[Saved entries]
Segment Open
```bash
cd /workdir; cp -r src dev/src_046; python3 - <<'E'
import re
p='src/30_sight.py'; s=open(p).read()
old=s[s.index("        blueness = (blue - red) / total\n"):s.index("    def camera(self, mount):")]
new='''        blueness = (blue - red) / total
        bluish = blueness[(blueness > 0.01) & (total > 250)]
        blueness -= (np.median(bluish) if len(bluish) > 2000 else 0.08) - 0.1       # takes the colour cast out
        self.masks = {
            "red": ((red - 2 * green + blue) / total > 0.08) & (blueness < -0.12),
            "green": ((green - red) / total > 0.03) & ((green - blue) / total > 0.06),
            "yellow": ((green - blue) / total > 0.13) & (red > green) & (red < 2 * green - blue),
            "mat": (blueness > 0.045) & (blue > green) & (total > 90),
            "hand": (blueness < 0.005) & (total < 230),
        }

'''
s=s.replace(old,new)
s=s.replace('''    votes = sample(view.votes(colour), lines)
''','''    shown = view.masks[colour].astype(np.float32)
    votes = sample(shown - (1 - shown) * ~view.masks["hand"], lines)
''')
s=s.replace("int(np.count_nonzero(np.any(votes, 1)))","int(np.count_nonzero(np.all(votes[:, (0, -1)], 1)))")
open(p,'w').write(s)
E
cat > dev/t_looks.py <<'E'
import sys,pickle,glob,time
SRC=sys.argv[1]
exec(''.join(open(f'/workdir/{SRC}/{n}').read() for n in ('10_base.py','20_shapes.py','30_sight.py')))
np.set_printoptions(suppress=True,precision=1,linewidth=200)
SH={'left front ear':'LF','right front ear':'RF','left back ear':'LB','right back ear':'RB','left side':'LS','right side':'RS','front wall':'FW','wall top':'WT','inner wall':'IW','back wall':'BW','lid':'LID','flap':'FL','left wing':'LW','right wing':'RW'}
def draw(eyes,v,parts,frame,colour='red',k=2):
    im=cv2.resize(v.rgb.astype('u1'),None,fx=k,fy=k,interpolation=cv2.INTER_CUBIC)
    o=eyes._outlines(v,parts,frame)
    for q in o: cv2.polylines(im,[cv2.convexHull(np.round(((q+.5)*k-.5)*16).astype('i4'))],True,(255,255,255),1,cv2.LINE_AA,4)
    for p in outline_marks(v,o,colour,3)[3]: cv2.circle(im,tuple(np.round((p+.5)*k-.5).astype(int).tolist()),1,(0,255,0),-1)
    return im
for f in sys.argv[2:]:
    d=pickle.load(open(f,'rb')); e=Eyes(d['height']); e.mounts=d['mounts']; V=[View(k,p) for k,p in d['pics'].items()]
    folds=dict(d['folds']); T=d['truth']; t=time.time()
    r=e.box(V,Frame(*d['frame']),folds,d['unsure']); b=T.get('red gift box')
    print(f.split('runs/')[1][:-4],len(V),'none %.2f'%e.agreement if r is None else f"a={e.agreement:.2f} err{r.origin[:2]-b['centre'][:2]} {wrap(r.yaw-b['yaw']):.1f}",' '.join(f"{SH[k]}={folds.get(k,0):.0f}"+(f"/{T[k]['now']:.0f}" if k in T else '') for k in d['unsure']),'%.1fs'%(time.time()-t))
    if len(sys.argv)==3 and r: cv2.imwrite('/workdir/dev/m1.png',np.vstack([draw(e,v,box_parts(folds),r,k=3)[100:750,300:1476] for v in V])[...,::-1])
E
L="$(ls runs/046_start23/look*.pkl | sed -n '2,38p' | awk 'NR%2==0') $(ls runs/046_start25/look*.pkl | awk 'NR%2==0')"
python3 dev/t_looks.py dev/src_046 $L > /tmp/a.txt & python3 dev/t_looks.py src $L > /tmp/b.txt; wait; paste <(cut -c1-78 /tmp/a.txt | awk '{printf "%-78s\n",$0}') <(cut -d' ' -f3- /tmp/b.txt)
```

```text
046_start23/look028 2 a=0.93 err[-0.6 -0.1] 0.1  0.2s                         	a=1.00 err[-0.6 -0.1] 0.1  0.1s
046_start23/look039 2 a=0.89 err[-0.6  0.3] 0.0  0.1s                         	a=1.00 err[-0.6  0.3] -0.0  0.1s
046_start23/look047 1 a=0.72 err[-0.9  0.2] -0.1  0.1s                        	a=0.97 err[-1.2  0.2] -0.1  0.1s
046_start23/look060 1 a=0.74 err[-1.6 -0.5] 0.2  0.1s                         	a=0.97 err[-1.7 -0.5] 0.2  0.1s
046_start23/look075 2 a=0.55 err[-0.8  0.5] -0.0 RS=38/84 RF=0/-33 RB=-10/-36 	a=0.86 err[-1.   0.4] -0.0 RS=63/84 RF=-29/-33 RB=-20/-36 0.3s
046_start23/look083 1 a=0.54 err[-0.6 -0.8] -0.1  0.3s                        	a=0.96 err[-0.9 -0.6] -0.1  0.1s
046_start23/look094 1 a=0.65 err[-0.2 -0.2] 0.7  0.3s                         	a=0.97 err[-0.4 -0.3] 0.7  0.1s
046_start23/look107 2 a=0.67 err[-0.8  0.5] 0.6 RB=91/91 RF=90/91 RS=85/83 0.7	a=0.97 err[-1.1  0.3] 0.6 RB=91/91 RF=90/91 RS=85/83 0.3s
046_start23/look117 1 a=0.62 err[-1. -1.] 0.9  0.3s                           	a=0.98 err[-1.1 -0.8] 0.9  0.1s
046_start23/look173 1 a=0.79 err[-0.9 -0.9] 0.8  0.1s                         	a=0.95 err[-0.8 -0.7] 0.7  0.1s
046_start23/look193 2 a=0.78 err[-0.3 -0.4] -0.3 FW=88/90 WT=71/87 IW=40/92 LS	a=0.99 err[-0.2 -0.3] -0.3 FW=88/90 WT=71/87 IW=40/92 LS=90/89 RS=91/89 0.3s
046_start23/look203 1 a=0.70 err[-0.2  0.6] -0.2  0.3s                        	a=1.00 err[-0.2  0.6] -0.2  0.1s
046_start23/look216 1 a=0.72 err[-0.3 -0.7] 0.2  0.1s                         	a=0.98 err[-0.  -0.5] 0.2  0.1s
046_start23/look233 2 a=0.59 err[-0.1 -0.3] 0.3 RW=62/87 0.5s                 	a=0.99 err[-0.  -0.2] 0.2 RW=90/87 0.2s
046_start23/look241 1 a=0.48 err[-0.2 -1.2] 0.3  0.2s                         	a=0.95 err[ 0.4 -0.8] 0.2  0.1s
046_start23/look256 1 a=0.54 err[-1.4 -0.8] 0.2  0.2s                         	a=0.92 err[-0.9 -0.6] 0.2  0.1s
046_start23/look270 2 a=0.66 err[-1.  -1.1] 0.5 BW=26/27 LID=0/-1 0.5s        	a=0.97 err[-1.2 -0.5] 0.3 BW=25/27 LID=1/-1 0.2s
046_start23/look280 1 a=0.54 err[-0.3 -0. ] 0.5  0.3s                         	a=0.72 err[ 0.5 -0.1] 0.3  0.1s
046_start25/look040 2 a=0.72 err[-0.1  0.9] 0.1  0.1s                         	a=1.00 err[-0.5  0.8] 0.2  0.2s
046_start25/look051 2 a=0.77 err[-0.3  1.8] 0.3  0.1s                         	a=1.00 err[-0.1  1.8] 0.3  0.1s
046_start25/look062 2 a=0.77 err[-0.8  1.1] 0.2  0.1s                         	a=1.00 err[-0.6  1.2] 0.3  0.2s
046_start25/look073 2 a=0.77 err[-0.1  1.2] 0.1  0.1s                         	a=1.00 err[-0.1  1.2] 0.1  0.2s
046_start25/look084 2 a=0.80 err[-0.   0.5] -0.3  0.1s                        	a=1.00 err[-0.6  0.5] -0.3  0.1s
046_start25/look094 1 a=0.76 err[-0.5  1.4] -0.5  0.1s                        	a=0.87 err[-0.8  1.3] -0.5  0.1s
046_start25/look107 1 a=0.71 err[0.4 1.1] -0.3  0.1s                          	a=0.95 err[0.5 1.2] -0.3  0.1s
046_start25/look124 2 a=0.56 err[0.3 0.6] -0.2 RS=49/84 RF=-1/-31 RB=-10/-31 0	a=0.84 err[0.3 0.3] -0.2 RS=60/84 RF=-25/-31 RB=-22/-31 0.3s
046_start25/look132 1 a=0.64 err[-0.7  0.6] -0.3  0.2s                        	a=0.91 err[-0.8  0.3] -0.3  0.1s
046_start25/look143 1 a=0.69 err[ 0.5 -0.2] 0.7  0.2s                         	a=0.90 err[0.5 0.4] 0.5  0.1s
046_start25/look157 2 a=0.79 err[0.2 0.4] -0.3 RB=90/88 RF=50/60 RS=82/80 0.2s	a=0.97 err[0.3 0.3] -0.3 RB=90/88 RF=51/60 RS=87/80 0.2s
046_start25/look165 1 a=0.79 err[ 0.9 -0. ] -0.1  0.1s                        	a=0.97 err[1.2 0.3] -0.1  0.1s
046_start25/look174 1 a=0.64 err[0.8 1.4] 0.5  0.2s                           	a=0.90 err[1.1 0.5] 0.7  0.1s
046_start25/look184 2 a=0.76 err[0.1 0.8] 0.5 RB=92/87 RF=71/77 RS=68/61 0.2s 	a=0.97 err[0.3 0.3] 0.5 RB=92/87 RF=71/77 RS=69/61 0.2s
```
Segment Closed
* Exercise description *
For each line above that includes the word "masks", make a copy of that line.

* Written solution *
        self.masks = {
''','''    shown = view.masks[colour].astype(np.float32)
    votes = sample(shown - (1 - shown) * ~view.masks["hand"], lines)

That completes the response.